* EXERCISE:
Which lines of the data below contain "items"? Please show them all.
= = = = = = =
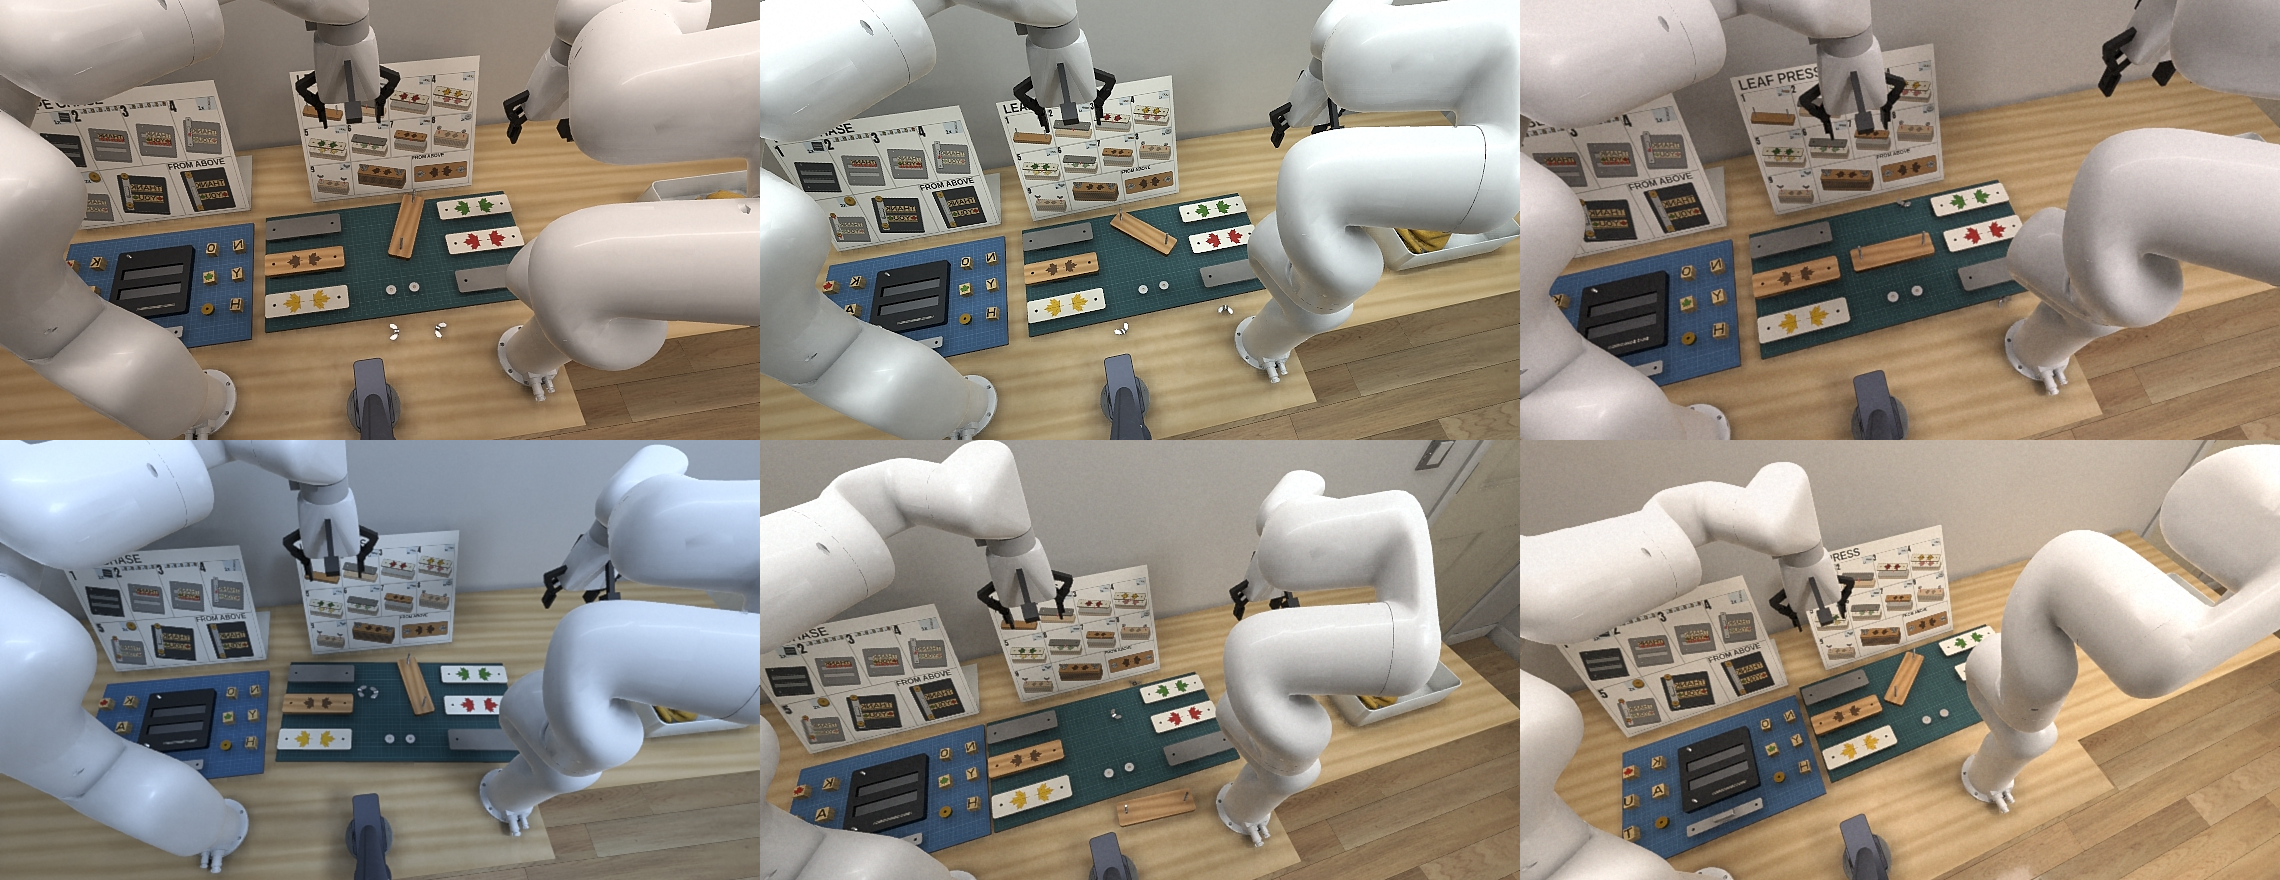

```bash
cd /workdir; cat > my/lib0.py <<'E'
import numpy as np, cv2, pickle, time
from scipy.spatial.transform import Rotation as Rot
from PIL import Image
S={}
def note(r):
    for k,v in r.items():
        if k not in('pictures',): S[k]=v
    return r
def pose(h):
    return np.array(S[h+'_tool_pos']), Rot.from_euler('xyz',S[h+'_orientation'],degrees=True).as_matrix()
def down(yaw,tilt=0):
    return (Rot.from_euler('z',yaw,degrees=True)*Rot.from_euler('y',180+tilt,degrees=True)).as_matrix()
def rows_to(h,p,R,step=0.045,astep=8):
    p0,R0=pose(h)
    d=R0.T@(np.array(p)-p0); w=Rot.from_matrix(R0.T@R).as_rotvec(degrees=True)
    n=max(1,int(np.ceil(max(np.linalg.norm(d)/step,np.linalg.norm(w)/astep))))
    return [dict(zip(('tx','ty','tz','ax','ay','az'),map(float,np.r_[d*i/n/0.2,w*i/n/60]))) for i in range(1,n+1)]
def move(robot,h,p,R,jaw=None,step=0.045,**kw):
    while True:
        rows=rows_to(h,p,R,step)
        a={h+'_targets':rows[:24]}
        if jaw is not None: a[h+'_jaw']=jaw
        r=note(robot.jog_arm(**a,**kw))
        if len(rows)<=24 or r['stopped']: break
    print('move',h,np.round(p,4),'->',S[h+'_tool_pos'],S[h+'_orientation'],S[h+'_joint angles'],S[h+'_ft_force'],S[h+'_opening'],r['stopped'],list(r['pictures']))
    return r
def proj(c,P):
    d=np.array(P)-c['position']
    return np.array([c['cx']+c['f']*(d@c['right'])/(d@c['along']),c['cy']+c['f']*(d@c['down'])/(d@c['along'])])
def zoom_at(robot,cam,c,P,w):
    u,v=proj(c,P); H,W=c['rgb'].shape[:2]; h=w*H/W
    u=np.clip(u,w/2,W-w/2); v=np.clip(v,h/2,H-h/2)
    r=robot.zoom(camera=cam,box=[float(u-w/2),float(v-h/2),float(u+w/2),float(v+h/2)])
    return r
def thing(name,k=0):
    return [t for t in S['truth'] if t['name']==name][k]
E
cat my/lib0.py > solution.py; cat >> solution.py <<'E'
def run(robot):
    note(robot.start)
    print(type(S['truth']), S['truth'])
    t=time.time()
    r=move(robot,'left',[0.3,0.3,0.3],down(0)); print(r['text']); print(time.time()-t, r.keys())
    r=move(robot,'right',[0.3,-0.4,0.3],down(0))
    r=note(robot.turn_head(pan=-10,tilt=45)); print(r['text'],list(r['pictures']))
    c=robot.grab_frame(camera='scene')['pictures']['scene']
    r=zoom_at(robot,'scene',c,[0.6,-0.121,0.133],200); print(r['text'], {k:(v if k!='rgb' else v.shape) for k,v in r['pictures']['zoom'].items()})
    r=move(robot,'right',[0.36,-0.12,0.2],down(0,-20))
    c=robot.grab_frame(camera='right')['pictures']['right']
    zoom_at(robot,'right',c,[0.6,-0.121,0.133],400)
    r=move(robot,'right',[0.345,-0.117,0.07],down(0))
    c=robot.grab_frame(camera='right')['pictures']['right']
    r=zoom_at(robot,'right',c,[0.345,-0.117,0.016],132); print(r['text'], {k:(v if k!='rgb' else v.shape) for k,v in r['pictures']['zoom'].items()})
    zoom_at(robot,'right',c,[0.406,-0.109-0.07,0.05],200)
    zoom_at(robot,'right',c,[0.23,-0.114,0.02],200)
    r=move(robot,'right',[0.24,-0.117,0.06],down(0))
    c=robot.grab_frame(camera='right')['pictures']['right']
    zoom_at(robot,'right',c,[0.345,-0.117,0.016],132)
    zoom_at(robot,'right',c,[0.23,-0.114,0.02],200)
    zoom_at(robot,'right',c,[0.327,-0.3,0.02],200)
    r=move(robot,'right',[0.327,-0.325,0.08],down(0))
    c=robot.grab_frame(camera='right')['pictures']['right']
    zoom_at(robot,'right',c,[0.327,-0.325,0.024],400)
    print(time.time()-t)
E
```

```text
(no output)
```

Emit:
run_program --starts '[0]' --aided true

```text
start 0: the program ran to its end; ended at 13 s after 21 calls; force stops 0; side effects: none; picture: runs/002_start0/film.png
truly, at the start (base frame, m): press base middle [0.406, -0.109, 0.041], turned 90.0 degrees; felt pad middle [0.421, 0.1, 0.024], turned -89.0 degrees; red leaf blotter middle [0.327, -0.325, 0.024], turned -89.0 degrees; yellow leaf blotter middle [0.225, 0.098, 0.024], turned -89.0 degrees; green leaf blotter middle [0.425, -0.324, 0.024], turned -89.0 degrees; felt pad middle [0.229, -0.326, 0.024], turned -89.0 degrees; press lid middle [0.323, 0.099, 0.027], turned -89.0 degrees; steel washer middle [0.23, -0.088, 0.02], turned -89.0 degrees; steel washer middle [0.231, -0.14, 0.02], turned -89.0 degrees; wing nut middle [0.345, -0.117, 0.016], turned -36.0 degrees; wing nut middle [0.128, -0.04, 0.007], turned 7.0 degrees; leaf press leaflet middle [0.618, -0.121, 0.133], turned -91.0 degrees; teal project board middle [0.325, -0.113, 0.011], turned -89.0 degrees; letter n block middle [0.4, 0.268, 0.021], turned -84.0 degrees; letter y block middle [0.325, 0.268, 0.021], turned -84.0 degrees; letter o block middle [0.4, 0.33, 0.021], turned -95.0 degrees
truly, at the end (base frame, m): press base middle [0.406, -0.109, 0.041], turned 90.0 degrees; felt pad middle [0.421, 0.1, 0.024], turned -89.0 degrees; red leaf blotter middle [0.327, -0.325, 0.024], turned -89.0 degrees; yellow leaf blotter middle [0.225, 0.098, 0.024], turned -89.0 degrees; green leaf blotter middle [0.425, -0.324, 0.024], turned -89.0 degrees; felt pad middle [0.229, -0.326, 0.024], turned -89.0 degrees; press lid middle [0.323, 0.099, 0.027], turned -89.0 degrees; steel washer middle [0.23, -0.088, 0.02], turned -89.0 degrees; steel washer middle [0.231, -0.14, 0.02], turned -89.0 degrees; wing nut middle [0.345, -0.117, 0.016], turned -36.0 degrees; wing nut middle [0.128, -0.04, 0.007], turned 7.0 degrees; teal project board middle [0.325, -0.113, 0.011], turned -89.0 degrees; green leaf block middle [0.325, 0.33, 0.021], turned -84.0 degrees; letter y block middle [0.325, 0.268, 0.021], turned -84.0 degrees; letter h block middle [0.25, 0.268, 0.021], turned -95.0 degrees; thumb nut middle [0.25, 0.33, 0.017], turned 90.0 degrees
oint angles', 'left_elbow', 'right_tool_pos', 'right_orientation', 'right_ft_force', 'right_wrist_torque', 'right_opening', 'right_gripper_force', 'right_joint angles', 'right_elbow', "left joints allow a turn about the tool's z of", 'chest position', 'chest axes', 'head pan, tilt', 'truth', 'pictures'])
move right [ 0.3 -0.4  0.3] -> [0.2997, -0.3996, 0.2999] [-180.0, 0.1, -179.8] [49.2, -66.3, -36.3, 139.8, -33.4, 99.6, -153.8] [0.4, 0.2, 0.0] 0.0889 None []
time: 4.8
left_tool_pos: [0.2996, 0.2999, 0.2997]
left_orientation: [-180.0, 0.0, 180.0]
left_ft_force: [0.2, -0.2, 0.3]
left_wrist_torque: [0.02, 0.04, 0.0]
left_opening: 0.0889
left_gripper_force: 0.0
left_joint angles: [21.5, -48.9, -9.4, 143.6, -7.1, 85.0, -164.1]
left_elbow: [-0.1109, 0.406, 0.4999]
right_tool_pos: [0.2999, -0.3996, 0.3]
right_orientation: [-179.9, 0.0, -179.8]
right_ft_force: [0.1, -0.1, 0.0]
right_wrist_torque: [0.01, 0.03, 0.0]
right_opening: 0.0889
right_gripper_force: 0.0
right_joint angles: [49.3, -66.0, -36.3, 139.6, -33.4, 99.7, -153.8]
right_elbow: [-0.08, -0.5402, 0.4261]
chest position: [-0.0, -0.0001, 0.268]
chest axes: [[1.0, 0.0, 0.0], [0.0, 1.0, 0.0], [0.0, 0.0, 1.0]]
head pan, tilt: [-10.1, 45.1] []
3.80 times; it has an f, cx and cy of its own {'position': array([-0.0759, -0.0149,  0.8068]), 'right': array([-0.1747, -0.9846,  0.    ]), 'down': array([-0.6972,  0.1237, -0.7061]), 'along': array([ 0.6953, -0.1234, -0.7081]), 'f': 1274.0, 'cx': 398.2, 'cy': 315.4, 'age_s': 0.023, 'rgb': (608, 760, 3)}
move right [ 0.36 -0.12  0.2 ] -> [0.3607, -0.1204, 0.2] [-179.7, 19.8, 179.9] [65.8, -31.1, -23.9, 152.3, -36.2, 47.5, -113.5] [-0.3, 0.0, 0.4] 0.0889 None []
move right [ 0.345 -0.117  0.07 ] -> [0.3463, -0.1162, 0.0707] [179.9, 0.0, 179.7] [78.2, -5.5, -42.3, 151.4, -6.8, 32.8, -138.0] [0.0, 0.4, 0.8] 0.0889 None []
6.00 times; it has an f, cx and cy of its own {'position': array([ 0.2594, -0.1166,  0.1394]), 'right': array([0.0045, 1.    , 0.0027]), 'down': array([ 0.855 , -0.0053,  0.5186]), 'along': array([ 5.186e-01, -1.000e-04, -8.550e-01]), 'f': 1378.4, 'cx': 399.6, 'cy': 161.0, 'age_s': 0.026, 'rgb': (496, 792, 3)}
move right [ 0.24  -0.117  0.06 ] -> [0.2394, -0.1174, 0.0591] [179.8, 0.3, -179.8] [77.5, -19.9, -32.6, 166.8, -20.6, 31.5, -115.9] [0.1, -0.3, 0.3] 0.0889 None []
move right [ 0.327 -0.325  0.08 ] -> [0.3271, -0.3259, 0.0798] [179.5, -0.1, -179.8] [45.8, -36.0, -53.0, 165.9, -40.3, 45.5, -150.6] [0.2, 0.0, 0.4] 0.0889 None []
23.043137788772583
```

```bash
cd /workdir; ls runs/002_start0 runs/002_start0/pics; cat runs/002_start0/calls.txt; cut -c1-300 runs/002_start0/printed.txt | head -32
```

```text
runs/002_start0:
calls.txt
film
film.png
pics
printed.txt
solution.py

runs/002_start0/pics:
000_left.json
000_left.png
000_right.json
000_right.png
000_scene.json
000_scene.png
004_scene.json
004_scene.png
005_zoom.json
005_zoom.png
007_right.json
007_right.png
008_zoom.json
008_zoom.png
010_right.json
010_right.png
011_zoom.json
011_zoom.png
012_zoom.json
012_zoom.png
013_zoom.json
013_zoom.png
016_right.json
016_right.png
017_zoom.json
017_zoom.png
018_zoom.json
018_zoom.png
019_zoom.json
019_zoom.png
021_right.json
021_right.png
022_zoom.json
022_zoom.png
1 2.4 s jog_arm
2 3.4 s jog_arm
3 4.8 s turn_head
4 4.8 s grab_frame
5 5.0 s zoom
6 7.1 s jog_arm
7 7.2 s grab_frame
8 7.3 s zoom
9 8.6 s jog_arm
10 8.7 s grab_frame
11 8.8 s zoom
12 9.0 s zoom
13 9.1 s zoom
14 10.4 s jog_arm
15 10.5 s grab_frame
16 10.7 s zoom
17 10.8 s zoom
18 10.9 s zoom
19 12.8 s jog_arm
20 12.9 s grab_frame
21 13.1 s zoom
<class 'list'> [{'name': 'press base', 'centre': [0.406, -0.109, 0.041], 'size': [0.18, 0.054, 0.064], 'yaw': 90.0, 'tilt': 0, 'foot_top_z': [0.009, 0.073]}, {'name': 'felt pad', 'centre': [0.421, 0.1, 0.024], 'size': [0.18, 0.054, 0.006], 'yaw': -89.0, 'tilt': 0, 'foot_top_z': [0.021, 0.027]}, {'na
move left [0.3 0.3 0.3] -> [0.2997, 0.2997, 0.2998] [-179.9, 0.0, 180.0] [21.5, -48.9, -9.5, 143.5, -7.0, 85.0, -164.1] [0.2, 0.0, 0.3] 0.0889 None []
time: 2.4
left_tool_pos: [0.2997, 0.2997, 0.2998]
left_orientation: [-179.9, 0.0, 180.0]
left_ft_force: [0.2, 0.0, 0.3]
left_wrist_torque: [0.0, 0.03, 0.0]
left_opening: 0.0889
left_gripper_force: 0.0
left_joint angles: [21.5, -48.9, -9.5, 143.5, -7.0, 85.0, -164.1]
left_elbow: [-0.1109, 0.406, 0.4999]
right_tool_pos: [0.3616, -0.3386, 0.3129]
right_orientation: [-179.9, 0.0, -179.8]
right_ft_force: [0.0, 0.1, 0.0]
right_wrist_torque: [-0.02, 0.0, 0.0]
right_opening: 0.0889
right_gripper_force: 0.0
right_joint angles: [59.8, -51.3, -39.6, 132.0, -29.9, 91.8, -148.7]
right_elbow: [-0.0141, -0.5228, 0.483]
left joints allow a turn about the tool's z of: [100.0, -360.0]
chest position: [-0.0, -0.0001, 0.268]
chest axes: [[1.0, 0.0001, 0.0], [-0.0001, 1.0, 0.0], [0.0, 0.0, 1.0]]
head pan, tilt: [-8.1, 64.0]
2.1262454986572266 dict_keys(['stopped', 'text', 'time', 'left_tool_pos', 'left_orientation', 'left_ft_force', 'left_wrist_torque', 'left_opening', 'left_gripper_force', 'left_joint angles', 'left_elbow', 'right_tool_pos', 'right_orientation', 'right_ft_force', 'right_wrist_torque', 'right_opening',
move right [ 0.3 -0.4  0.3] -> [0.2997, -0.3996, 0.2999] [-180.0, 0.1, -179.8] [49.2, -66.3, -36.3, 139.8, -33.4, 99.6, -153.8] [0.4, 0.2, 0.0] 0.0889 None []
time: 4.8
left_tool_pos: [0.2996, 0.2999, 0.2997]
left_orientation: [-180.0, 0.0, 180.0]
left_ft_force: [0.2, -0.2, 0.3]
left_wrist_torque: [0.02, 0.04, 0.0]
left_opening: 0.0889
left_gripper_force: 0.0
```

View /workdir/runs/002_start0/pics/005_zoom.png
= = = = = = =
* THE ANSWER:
    for k,v in r.items():
    r=zoom_at(robot,'scene',c,[0.6,-0.121,0.133],200); print(r['text'], {k:(v if k!='rgb' else v.shape) for k,v in r['pictures']['zoom'].items()})
    r=zoom_at(robot,'right',c,[0.345,-0.117,0.016],132); print(r['text'], {k:(v if k!='rgb' else v.shape) for k,v in r['pictures']['zoom'].items()})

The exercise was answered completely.